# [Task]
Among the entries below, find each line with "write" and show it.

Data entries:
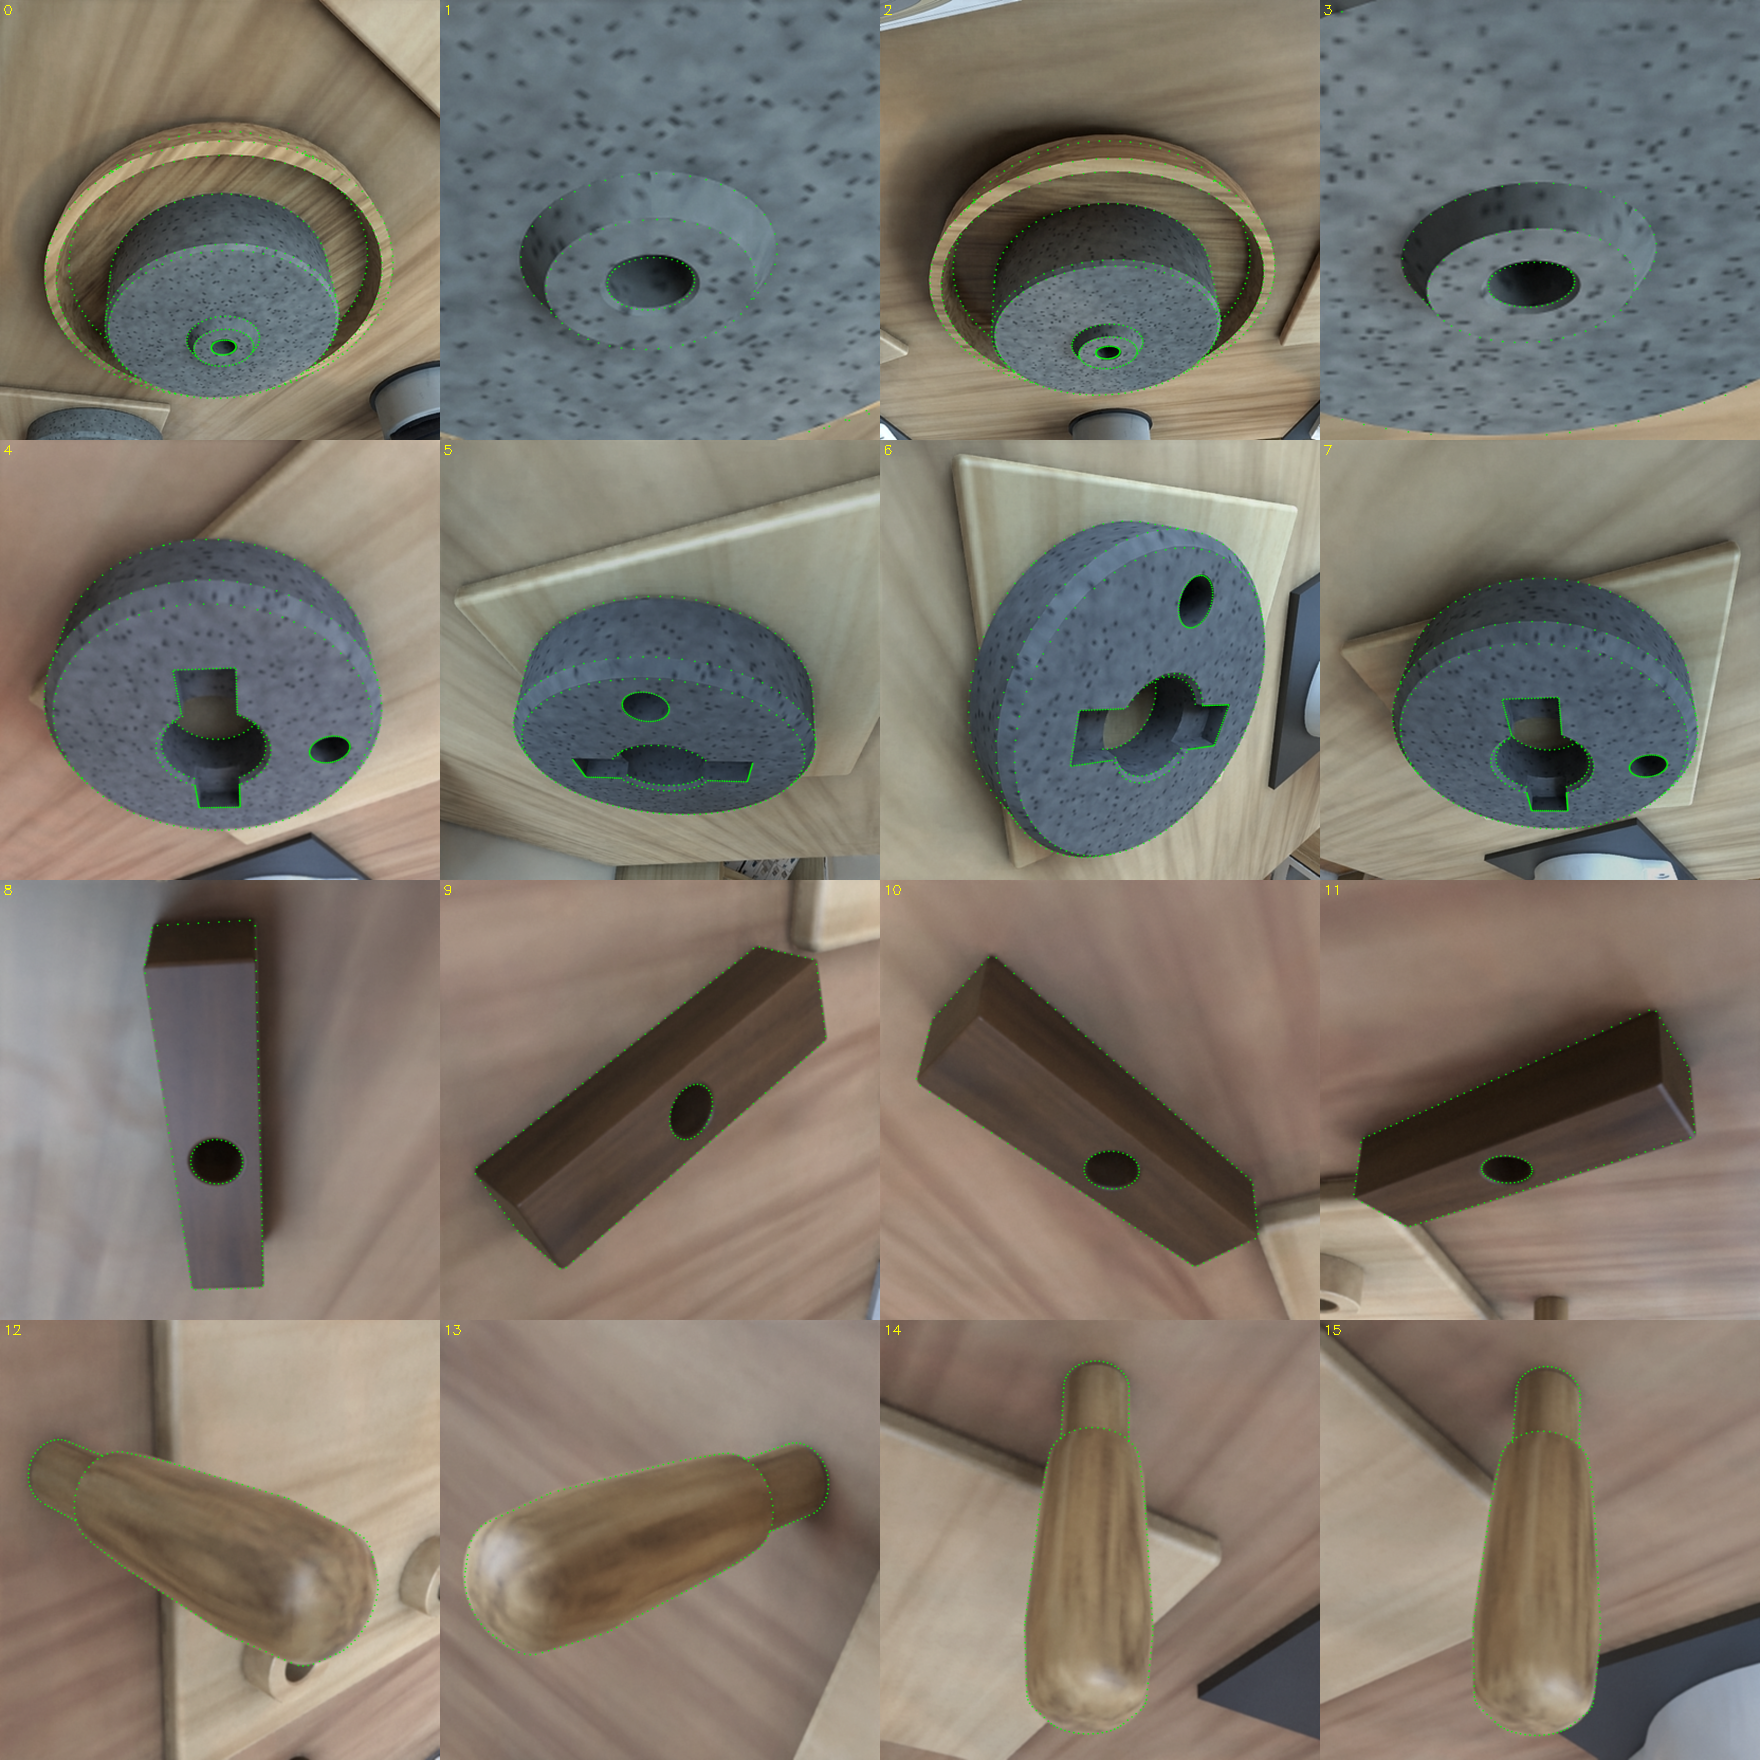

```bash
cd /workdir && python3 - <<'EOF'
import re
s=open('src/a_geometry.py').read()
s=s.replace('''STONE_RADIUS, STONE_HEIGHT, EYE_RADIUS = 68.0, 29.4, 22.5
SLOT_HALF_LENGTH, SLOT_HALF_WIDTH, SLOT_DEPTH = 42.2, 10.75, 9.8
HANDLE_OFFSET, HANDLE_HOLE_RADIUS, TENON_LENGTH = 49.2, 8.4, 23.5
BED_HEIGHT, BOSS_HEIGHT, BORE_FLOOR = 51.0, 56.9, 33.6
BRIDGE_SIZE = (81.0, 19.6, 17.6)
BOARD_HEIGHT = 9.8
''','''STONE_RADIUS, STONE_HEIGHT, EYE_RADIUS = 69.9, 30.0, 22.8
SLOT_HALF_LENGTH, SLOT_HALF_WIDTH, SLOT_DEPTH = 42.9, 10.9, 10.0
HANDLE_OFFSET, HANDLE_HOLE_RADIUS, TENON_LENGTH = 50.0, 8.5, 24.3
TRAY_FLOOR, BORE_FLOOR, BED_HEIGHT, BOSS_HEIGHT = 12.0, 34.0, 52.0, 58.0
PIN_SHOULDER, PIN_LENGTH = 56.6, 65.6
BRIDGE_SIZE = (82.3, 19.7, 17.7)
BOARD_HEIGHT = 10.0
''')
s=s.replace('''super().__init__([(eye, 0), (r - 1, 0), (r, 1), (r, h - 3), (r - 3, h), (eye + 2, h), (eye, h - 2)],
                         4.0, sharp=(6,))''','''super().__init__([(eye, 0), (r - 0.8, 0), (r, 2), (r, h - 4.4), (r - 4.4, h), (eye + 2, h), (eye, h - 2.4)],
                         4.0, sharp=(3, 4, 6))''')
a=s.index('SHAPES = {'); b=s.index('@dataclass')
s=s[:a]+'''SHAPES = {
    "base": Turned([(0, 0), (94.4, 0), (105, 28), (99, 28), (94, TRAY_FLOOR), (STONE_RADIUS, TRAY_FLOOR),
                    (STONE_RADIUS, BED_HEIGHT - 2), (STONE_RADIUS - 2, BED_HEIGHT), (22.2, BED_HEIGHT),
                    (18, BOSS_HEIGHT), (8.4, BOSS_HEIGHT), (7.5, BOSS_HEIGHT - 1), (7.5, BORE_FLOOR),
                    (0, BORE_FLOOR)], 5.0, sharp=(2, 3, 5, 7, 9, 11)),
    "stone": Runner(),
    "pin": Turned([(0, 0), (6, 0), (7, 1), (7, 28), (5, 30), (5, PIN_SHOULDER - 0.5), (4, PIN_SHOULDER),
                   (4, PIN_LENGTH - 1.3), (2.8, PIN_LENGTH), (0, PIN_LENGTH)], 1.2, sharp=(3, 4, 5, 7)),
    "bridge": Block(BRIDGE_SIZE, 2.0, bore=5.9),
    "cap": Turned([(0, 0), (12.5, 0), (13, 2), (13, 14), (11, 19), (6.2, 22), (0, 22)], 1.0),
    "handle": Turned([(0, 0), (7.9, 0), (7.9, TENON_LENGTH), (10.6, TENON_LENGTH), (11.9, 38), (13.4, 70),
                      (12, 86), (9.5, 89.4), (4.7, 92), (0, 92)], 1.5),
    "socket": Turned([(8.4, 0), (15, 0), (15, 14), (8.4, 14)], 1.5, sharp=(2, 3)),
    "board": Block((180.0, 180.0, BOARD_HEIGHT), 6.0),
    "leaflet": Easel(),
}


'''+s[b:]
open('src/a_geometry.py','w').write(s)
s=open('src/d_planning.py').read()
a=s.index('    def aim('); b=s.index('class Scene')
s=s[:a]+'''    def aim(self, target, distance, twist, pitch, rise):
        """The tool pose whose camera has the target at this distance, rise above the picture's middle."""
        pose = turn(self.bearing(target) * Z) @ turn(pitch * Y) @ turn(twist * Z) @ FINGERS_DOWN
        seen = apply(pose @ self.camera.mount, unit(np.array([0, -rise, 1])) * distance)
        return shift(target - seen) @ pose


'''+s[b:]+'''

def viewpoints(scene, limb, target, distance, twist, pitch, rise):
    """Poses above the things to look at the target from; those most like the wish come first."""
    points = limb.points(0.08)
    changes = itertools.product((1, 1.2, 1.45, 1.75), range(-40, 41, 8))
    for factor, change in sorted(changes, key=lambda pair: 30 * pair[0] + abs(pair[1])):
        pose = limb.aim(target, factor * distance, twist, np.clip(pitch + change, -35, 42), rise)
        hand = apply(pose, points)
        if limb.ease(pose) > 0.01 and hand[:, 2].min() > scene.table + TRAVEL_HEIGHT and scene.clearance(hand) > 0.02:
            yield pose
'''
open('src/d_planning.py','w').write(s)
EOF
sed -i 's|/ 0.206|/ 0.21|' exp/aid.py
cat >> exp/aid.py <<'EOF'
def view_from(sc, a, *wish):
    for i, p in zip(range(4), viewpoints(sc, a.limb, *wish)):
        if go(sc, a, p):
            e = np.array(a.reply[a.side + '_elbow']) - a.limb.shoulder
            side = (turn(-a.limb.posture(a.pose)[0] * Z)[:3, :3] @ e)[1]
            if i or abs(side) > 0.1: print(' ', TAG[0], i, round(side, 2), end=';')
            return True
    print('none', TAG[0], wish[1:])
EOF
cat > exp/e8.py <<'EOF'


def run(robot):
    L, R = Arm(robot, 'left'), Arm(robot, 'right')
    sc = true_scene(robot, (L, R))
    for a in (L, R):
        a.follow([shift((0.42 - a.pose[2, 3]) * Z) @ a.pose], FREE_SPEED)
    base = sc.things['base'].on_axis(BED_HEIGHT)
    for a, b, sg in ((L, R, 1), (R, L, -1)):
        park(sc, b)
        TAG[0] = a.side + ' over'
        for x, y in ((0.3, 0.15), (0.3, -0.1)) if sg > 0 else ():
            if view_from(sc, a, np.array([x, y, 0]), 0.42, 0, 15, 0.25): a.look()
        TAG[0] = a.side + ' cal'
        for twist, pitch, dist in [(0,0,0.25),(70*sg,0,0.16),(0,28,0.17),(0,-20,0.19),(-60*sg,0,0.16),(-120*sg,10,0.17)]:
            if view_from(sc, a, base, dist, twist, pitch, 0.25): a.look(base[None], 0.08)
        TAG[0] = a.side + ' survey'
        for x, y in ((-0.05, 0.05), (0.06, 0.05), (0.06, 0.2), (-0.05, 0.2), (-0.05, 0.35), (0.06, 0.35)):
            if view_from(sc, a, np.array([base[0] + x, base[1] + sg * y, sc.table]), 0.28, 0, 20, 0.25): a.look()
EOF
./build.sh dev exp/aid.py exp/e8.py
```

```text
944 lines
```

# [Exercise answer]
open('src/a_geometry.py','w').write(s)
open('src/d_planning.py','w').write(s)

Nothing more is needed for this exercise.